Min Kyung Kong

Metabolic engineering of menaquinone-8 pathway of Escherichia coli as a microbial platform for vitamin K production

Menaquinone-8 (MK-8, vitamin K) is composed of a non-polar side chain and a polar head group. Escherichia coli was chosen and metabolically engineered as a microbial platform for production of MK-8. MK-8 content in E. coli was significantly enhanced by modulating two precursor pools, which supply a non-polar side chain and a polar head group, and further increased by blocking formation of the competitor ubiquinone-8 (Q-8). Overexpression of E. coli IspA, DXR, or IDI increased MK-8 content up to twofold. A similar positive effect was also observed when E. coli MenA, MenB, MenC, MenD, MenE, MenF, or UbiE was overexpressed. The Q-8-deficient ubiCA mutant enhanced MK-8 content by 30% compared to wild-type E. coli. When MenA or MenD was overexpressed, MK-8 content was enhanced fivefold compared with wild-type E. coli.

Engineering of a butyraldehyde dehydrogenase of Clostridium saccharoperbutylacetonicum to fit an engineered 1,4-butanediol pathway in Escherichia coli.

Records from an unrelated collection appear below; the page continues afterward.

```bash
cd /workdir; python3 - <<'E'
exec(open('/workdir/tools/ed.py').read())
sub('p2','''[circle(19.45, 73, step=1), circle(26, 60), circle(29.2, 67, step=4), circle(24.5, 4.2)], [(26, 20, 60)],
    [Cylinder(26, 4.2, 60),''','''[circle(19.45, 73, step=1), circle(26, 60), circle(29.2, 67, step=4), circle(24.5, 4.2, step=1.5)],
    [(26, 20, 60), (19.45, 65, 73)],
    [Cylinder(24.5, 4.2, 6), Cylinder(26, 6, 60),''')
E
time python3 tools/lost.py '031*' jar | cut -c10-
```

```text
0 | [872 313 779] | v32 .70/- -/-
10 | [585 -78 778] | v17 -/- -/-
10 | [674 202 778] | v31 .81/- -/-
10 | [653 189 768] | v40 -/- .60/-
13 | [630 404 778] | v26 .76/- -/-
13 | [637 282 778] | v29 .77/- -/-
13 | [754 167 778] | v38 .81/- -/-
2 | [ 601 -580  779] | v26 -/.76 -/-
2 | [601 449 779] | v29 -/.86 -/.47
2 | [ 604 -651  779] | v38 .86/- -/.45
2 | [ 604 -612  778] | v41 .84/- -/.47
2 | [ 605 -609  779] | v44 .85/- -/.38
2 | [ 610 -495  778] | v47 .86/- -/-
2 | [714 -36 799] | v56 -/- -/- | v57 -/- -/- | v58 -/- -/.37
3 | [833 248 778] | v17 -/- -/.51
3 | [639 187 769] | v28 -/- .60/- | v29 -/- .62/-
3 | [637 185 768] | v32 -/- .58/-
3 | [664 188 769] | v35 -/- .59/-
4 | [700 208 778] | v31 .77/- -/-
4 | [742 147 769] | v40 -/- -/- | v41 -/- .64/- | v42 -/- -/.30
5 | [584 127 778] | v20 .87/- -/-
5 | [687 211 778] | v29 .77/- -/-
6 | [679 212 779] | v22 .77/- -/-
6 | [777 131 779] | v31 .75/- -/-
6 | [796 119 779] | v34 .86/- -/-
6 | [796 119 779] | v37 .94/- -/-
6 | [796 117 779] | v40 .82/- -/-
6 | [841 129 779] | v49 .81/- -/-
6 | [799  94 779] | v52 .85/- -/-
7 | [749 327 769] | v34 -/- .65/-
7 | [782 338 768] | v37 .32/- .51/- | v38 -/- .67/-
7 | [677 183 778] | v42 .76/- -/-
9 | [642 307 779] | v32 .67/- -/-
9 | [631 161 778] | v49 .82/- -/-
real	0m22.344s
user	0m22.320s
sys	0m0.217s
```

1,4‐Butanediol (1,4‐BDO) is currently produced from succinate via six enzymatic reactions in an engineered Escherichia coli strain. Butyraldehyde dehydrogenase (Bld) and butanol dehydrogenase of Clostridium saccharoperbutylacetonicum were selected based on their activities of catalyzing the final two reactions in the 1,4‐BDO pathway. To fit Bld into the non‐natural 1,4‐BDO pathway, we engineered it through random mutagenesis. Five Bld mutants were then isolated using a colorimetric Schiffs reagent‐based method. Subsequent site‐directed mutagenesis of Bld generated the two best Bld mutants, L273I and L273T, which produced 1,4‐BDO titers fourfold greater than those of wild‐type Bld. The enhanced 1,4‐BDO titers obtained using L273I and L273T clearly correlated with their enhanced activities, which were caused by amino acid mutations at position 273 of Bld. The highest titer of 1,4‐BDO (660 ± 40 mg/L) was obtained in a knock‐out E. coli strain [ΔldhA ΔpflB ΔadhE ΔlpdA::K. lpd(E354K) Δmdh ΔarcA gltA(R164L)] coexpressing Bld273T+Bdh. Biotechnol. Bioeng. 2014;111: 1374–1384.

Metabolic engineering of the Stevia rebaudiana ent-kaurene biosynthetic pathway in recombinant Escherichia coli.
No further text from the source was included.